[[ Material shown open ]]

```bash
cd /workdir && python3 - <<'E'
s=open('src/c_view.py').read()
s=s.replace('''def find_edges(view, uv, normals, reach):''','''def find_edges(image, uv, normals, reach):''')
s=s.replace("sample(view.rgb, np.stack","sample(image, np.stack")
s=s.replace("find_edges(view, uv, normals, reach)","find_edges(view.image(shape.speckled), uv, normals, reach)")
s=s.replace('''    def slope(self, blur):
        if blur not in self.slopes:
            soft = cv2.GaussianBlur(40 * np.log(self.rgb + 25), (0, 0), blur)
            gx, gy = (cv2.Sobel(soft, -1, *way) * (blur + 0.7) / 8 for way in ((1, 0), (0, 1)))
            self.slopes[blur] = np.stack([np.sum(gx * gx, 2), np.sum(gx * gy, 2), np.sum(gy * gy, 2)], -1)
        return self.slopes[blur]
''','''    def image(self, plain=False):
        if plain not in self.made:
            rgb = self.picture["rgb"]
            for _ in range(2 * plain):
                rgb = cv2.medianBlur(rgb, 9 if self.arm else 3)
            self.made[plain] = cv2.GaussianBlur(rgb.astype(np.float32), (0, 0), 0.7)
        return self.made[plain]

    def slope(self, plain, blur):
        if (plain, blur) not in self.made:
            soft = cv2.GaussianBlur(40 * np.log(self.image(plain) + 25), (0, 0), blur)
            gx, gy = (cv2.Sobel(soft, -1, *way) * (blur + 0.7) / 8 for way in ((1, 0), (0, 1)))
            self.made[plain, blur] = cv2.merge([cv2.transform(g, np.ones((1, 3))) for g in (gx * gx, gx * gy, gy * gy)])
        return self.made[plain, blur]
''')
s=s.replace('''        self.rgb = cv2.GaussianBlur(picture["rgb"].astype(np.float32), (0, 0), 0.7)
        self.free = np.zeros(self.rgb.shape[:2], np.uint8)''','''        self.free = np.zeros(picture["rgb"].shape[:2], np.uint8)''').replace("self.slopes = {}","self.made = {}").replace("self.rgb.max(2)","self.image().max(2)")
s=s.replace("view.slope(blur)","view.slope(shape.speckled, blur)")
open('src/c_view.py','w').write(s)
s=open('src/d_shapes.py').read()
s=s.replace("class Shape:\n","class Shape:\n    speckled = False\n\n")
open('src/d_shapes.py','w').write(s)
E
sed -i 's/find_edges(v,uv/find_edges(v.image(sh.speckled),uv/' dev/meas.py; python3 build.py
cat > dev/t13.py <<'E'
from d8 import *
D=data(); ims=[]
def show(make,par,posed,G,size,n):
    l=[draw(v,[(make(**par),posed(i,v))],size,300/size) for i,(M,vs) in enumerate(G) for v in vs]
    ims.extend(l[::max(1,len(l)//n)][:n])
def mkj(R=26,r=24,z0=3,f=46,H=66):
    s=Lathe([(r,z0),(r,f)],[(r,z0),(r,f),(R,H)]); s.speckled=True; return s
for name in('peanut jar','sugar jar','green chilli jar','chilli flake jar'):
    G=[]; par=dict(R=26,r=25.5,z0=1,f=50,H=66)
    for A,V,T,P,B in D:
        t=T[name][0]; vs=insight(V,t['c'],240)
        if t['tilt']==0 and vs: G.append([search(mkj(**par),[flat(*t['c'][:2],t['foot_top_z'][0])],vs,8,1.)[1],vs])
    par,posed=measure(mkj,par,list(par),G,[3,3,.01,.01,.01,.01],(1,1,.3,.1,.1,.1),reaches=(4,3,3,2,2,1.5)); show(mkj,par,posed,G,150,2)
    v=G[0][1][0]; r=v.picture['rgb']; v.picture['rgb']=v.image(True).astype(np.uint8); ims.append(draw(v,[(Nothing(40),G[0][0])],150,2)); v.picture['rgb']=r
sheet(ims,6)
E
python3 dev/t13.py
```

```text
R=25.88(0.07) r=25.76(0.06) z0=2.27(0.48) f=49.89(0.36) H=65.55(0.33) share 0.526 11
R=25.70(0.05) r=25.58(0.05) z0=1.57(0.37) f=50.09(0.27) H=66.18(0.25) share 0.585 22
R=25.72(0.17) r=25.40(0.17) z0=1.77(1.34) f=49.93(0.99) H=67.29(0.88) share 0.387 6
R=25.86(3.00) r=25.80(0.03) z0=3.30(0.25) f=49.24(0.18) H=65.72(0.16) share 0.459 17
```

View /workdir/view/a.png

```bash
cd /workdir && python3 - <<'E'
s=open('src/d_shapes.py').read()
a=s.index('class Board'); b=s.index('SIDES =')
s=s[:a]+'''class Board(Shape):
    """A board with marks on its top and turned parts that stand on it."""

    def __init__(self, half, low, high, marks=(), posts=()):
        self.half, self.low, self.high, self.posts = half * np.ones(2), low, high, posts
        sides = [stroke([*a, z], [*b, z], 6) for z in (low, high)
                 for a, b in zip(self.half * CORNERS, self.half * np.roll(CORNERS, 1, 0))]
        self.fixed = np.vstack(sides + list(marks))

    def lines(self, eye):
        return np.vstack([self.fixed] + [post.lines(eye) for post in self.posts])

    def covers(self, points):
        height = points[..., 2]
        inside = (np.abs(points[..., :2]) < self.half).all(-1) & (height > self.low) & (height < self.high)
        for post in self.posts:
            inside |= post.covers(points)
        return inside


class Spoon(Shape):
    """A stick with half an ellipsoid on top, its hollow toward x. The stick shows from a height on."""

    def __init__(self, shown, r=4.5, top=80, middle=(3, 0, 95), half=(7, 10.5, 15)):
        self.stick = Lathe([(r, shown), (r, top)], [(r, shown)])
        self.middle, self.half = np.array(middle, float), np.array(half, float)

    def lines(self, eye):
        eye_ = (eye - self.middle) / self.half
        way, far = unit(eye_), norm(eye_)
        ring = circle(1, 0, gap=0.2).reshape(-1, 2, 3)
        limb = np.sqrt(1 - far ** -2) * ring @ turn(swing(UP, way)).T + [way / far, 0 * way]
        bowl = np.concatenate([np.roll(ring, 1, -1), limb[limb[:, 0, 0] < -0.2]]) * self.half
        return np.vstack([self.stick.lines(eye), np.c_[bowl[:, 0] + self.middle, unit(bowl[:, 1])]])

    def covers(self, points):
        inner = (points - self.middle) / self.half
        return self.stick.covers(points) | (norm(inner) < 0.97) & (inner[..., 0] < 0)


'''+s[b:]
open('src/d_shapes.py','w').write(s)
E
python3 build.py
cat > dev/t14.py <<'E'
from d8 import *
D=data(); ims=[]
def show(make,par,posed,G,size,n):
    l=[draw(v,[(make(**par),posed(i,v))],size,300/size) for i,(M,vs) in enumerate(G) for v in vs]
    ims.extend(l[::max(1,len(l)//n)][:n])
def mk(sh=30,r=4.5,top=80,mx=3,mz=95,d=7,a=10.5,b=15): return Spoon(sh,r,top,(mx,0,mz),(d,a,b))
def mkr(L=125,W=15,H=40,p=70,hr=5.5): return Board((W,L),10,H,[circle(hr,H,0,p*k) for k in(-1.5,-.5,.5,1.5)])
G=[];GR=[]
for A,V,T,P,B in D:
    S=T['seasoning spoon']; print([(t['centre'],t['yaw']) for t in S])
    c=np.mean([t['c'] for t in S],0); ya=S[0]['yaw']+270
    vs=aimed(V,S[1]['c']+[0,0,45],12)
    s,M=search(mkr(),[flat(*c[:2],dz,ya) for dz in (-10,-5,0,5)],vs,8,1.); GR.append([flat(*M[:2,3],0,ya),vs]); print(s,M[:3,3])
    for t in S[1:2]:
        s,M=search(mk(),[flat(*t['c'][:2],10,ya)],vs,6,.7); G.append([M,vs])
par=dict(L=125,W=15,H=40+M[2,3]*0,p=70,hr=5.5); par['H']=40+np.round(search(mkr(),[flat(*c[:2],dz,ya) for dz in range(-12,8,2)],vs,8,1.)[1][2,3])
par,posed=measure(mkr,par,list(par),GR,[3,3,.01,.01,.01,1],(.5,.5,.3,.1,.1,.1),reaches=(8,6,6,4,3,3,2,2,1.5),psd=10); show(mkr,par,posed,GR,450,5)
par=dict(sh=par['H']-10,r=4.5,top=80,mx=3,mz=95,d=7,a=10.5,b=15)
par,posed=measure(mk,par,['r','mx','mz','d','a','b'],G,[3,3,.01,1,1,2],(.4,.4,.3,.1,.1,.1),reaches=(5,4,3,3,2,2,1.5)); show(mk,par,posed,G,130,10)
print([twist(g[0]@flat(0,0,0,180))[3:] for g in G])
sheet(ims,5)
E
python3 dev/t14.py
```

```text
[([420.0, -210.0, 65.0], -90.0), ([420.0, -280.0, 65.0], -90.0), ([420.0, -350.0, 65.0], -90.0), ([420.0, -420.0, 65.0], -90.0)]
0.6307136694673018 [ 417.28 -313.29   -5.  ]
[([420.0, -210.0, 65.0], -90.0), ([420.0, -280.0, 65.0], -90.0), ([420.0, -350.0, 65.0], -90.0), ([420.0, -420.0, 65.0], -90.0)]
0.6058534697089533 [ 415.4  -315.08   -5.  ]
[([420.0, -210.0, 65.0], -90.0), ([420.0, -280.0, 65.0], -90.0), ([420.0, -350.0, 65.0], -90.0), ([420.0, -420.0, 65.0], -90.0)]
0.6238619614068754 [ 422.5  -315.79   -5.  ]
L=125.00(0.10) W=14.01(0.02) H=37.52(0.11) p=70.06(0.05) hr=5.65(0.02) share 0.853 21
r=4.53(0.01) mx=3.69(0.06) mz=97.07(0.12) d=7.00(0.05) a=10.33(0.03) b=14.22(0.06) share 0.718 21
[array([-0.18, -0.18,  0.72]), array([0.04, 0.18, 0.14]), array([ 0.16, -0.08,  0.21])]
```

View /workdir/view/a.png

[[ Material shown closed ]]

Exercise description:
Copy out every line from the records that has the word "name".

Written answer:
for name in('peanut jar','sugar jar','green chilli jar','chilli flake jar'):
        t=T[name][0]; vs=insight(V,t['c'],240)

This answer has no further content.